Below is an example demonstrating how to use the Rank1CoefficientGetter class to compute the coefficients of Rank-1 cuts using a limited memory approach.

#include <vector>
#include <iostream>
#include "rank1_coefficient_controller.hpp"
#include "solver.hpp"

using namespace RouteOpt::Rank1Cuts::CoefficientGetter;

int main() {
    // Initialize shared Rank-1 cuts data with an instance dimension (e.g., 4)
    Rank1CutsDataShared sharedData(4);

    // Create an instance of the Rank1CoefficientGetter with the shared data
    Rank1CoefficientGetter coeffGetter(sharedData);

    // Prepare dummy sequence information
    std::vector<SequenceInfo> seqInfo;
    // Populate seqInfo with relevant data...
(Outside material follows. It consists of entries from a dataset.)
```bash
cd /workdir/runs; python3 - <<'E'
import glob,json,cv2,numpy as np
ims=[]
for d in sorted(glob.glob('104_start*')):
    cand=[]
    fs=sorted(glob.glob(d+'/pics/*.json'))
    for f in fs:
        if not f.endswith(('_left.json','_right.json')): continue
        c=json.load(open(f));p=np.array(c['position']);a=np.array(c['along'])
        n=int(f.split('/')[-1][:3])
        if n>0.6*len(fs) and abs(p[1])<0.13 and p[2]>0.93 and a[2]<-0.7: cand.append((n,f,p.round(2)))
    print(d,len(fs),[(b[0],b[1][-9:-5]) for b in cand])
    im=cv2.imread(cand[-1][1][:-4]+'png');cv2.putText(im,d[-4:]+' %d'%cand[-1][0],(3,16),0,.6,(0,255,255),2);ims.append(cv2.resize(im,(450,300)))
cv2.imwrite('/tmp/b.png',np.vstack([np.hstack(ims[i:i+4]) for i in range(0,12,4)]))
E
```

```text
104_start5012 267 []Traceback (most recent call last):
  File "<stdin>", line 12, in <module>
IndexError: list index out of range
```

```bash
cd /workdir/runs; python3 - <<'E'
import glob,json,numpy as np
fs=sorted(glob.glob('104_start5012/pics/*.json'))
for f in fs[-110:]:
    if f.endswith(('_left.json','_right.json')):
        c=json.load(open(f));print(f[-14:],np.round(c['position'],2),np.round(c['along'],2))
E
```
    // Define a matrix type (for example, using Eigen's SparseMatrix)
    Eigen::SparseMatrix<double, Eigen::RowMajor> coeffMatrix;

    // Compute the coefficients using the limited memory approach
    coeffGetter.getR1CCoeffs(seqInfo, /*cuts=*/{}, /*solver=*/nullptr, /*if_limit_mem=*/true, coeffMatrix);

    // Output the number of non-zero entries in the coefficient matrix (for demonstration)
    std::cout << "Computed coefficients matrix has "
              << coeffMatrix.nonZeros() << " non-zero entries." << std::endl;

    return 0;
}

Conclusion¶

The Rank1CoefficientGetter module in RouteOpt is essential for calculating the coefficients of Rank-1 cuts. It offers flexible methods for coefficient computation under both full and limited memory scenarios, enabling efficient integration of Rank-1 cuts into optimization models.